After solving one terrifying case, Sid Vyas is called to Salem, where a woman’s violent possession is destroying an entire family. But what waits inside Smith House is far more dangerous than a ghost or demon. As ancient rituals fail and dark secrets come to light, Sid uncovers a hidden force trying to break fully into the world. To save Emily, he must face a horror beyond anything he has seen before—and survive a night that leaves blood, death, and a warning of much darker things still to come.

Genre
Horror
Author
SID VYAS
Status
Ongoing
Chapters
11
Rating
n/a
Age Rating
18+

Chapter 0 - The Book That Whispered


The tree was alive when Sid left Rajgarh.

That was the last image that stayed with him.

Not the villagers standing in stunned silence. Not the eclipse ending above a village that had spent centuries waiting for one soul to be heard. Not even the final look in the eyes of the woman who had once been feared as a witch and had vanished as something softer, something free.

The tree.

Covered in white flowers.

Still ancient. Still rooted in the same ground. Still marked by everything it had held. But no longer wrong. No longer burdened by rage. What had once been a prison now stood restored, quiet and almost grateful in the first returning light of dawn.

Rajgarh was behind him.

Case 002 was closed.

At least, that was what he had written.

By the time Sid returned to his rented room in Ahmedabad, the world had already gone back to being ordinary. Traffic. Tea stalls. Vendors shouting across the street. Scooters weaving through lanes like they had somewhere more important to be. The kind of noise that made everything he had seen feel impossible the moment he stepped away from it.

He unlocked his door, stepped inside, and stood still for a moment.

The room was exactly as he had left it.

A narrow bed. A small table. A chair by the window. His kettle pushed into the corner. A few books. A cracked mug. Nothing moved. Nothing out of place.

Normal.

That word had started losing its meaning.

He closed the door behind him and unpacked slowly. Camera. Recorder. Notebook. Spare batteries. Clothes. The empty envelope from Rajgarh.

And then, last of all—

The book.

He placed it on the table more carefully than the other things.

It looked older here than it had in the village. Heavier. More present. The cover was dark and worn, bound in something that had once been leather and had long ago become only age. Symbols were pressed into it in faded patterns—curved lines, intersecting marks, layered forms that looked too deliberate to be decoration and too old to belong to anything he knew.

They reminded him of the carvings on the tree.

Not identical.

But related.

He sat down and stared at it for a while.

The woman had said it would help him.

At the time, standing under the flowering branches with the eclipse fading behind them, that had felt almost like gratitude.

Now it felt like responsibility.

Sid opened his notebook first.

Case 002 — Rajgarh, Madhya Pradesh.

Below it, the conclusion he had written before leaving. Carefully phrased. Measured. Honest.

He read it once, closed the notebook, and looked at the book again.

He should have slept. He knew that. Fatigue sat in his body like wet cloth, dragging every movement a fraction slower than it should have been.

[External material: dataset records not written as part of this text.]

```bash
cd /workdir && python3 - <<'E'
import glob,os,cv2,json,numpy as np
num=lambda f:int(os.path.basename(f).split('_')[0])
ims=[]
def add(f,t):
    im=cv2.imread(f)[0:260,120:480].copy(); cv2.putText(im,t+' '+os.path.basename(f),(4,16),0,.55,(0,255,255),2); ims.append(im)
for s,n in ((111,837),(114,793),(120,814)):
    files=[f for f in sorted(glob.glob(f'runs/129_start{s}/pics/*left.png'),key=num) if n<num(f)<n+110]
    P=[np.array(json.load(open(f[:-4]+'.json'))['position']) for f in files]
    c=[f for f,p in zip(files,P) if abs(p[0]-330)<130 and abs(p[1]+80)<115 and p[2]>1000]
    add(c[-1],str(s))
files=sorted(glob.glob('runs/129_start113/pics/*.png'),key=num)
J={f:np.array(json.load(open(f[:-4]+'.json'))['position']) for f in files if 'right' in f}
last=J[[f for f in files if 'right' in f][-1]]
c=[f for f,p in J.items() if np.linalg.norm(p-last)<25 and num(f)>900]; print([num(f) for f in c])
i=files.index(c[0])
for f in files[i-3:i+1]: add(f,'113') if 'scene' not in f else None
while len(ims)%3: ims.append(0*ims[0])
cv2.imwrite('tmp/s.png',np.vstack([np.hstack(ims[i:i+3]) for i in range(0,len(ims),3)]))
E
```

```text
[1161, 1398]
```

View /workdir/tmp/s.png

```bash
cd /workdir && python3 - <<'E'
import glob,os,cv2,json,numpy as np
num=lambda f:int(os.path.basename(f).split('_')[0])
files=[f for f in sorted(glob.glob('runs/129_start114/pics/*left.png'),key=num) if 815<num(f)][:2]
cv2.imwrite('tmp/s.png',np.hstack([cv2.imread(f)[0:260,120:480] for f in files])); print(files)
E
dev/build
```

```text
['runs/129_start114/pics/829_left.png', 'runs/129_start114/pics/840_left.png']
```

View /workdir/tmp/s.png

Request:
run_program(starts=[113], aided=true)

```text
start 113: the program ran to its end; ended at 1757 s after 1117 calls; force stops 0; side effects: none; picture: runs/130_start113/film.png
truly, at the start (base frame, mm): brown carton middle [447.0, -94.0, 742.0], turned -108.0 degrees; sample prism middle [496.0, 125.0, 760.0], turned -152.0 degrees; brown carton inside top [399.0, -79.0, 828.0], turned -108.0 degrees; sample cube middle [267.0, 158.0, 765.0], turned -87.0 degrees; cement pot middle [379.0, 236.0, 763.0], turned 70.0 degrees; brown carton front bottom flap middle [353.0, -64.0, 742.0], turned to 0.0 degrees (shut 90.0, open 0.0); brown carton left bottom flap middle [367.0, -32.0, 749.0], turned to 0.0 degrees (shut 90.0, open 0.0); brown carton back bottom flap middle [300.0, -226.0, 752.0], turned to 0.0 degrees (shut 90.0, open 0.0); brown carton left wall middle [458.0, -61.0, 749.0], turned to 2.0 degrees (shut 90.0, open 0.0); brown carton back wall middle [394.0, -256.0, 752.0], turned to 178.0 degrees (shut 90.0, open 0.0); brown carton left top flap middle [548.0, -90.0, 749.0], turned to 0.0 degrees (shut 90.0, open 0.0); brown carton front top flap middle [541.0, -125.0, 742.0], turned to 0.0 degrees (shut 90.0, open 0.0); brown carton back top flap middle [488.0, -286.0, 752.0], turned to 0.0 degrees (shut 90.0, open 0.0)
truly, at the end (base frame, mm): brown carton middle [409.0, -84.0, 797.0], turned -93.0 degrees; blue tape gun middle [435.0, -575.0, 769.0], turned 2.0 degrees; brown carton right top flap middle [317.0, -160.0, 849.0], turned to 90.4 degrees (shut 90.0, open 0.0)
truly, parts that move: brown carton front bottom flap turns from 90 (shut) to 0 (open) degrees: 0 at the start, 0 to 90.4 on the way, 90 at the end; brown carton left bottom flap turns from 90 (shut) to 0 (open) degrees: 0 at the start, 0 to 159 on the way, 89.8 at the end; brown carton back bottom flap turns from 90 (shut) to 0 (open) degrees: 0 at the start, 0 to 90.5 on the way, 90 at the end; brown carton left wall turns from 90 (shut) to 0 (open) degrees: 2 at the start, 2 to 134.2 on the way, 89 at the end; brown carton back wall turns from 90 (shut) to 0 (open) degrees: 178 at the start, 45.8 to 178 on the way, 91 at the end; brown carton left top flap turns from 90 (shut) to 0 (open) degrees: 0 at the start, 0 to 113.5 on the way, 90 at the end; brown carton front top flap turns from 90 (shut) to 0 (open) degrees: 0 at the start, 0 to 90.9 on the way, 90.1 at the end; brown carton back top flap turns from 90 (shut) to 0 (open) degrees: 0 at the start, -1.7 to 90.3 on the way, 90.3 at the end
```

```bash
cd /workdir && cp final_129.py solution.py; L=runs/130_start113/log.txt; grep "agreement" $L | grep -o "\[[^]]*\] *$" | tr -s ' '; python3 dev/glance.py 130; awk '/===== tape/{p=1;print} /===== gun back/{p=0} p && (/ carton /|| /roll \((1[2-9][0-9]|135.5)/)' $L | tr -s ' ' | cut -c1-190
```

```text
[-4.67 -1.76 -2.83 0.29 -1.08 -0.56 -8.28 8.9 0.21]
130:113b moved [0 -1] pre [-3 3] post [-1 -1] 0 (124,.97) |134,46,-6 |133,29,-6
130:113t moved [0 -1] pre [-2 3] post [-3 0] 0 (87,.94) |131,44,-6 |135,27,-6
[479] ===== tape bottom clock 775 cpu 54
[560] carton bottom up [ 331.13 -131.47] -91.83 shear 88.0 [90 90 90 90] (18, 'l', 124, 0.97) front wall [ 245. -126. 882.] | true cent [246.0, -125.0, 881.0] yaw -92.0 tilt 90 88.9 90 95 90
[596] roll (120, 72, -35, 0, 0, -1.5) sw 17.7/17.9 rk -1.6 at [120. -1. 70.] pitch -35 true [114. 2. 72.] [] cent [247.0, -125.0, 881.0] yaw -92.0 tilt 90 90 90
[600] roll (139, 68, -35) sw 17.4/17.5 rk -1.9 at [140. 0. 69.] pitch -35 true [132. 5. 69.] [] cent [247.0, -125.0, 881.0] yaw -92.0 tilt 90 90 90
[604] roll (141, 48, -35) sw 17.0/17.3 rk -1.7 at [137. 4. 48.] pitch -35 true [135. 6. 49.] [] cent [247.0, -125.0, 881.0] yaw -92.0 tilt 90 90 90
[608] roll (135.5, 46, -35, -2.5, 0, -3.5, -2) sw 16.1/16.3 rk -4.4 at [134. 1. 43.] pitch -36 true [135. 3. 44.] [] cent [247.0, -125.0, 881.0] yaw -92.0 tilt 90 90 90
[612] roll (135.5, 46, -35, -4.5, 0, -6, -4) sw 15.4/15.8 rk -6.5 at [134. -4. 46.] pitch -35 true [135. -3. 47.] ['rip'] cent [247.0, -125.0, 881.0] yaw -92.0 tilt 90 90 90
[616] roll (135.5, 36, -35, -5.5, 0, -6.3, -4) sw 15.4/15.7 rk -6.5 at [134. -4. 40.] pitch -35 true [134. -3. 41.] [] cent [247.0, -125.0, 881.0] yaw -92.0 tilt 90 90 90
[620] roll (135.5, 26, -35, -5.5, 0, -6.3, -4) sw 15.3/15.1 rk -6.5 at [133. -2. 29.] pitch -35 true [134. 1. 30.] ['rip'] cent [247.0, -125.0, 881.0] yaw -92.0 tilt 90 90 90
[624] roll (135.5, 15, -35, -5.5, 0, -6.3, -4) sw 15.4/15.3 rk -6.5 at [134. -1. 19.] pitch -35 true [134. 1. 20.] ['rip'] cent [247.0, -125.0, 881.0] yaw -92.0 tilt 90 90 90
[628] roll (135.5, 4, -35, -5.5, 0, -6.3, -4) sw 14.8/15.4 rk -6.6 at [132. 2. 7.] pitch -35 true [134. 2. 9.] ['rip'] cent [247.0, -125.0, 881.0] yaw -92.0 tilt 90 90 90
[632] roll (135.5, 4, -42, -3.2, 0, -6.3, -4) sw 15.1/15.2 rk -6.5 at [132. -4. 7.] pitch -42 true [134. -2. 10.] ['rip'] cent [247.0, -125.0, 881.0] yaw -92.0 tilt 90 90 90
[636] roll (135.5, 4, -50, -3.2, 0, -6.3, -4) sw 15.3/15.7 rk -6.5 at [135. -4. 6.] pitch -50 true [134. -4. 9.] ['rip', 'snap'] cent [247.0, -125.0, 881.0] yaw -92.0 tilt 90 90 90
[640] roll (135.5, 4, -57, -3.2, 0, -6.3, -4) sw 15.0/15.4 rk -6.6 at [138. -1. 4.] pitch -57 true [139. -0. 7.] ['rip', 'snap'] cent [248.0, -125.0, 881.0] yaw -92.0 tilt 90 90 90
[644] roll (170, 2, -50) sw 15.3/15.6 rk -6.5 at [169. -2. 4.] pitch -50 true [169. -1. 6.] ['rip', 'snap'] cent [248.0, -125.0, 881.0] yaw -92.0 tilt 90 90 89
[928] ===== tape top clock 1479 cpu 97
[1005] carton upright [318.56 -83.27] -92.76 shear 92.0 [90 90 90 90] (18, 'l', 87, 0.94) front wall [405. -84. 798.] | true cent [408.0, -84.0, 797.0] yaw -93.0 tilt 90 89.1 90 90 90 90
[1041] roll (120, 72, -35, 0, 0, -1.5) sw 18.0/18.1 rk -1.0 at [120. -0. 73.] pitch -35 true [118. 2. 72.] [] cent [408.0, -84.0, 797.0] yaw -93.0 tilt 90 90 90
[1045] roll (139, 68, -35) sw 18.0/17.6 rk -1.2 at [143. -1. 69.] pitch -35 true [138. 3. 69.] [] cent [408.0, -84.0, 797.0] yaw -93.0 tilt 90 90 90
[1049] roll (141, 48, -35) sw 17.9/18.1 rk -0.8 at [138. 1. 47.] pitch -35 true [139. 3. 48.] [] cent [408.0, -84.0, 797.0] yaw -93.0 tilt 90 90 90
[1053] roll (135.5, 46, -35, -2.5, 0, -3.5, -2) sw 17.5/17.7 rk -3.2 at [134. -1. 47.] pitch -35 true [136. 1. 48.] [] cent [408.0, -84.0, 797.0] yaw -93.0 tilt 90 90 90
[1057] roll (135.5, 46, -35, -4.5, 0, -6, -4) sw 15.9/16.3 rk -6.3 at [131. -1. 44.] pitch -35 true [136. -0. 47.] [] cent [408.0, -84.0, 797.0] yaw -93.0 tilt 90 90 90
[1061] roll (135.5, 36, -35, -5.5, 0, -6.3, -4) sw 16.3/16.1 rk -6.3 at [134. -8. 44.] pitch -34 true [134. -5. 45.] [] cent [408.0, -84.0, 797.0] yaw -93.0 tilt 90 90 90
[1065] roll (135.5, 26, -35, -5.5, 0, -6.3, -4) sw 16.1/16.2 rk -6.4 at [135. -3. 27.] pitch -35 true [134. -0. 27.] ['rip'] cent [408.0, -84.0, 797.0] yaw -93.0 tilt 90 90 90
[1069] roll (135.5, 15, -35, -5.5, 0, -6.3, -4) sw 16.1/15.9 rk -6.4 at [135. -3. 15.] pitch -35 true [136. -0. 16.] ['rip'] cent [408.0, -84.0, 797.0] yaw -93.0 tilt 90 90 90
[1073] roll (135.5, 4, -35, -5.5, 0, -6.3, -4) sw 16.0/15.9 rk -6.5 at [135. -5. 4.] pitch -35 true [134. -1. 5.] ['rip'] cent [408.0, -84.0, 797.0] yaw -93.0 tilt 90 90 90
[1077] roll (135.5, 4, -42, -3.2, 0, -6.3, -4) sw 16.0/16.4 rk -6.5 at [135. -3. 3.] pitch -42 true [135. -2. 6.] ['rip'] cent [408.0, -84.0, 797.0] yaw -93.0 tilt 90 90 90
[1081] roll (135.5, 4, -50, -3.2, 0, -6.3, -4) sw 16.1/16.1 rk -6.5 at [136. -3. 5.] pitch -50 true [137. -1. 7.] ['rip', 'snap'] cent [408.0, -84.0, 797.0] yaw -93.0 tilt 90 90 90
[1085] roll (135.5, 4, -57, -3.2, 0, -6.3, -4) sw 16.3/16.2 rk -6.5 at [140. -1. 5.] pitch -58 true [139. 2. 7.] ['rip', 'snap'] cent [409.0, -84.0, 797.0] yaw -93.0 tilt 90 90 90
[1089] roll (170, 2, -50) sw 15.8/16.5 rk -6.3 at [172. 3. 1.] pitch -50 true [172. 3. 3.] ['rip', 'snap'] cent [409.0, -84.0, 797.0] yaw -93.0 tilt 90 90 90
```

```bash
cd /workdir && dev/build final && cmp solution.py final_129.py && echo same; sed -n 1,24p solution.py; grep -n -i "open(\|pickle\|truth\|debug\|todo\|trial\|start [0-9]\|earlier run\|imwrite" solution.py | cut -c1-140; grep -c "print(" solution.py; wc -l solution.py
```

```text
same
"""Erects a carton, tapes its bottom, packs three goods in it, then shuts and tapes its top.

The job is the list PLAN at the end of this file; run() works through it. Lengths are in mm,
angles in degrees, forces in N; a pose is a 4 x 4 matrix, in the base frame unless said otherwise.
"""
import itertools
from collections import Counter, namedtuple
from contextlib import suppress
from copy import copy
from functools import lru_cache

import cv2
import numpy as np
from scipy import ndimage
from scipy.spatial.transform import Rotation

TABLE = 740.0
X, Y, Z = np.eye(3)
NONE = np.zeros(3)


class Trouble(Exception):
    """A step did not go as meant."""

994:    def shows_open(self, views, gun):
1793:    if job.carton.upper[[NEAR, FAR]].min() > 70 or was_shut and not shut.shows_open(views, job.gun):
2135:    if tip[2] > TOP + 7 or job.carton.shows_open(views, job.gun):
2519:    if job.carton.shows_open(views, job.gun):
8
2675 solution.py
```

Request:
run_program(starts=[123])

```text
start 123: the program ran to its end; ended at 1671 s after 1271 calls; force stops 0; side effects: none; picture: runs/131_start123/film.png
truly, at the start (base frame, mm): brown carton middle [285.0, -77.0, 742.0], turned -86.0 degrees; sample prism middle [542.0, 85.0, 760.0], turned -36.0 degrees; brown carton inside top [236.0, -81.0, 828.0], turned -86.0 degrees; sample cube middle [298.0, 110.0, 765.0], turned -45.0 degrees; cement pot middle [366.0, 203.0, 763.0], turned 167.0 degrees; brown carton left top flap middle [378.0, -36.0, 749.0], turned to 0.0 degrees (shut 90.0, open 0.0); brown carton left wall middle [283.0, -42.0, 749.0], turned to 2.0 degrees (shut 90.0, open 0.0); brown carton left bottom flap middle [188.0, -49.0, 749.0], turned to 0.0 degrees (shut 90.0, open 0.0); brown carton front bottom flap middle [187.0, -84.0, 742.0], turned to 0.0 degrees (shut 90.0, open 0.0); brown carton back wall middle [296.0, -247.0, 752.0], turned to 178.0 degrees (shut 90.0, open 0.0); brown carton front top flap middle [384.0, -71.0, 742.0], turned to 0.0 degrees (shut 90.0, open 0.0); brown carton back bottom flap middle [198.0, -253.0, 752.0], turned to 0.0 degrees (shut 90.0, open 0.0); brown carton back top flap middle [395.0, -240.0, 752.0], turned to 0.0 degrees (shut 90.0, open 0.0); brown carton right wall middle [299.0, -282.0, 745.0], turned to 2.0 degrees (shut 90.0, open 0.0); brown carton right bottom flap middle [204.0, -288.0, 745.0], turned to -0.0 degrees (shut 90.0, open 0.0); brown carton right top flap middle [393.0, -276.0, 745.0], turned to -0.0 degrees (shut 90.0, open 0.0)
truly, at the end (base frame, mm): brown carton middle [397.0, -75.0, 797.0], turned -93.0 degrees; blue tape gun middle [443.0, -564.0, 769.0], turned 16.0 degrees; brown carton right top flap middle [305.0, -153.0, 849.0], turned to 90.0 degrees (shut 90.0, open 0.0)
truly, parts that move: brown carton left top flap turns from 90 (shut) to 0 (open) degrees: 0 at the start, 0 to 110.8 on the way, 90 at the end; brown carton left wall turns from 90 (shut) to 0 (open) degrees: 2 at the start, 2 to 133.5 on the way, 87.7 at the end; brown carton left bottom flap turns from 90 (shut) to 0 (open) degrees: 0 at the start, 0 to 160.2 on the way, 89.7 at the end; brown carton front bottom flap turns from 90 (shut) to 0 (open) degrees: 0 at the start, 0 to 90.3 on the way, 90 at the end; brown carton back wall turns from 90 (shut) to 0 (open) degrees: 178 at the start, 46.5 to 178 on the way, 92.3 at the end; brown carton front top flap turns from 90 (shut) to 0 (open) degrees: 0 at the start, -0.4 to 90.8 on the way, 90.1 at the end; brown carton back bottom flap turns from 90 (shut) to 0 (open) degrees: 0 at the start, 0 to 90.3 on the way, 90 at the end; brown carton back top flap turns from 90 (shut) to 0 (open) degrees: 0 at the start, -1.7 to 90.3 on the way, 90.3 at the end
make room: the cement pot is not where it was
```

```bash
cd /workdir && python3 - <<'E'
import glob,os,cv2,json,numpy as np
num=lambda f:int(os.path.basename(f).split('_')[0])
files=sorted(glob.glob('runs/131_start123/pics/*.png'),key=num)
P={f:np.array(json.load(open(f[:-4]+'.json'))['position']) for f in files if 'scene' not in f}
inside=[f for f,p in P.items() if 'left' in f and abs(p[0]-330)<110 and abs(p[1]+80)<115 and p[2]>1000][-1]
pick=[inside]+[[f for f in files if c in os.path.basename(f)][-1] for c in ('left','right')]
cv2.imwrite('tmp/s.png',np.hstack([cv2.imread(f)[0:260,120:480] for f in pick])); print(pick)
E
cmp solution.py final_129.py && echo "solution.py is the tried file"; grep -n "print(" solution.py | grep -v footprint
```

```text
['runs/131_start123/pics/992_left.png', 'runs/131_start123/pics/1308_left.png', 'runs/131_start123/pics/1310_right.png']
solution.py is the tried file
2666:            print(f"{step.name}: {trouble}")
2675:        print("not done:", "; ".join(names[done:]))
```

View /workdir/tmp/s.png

Instead, he reached forward and opened the book.

The pages were thick and uneven. Darkened edges. Soft corners. Handwritten, not printed. The writing inside belonged to no language he knew. It wasn’t Hindi. It wasn’t Gujarati. It wasn’t English, Sanskrit, or anything else he had seen in libraries, archives, or scanned manuscripts online. The symbols moved in repeating structures broken by circles, diagrams, and markings that felt less like text and more like instructions disguised as one.

He turned a page.

Then another.

One page held a symbol disturbingly close to the mark that had appeared on his wrist in Rajgarh.

Another showed a circular formation around what looked like a boundary or seal.

Further in, the writing became denser. Layered. Corrected in places, as if the hand that wrote it had argued with itself while doing so. Some pages looked like ritual structures. Others looked like warnings.

Nothing made sense.

Not yet.

Still, a feeling stayed with him—a quiet pressure that had nothing to do with fear and everything to do with recognition.

This was not a book of stories.

It was a working thing.

A record.

A tool.

Or something worse.

By the time he closed it, evening had settled outside. Sid made tea and sat by the window with the cup warming his hands. Below him, the city moved on without him. Someone laughed in the lane. A scooter rattled past. A dog barked twice and stopped.

Ordinary life.

He wanted badly to believe in it again.

The envelope lay beside the book.

He looked at it once.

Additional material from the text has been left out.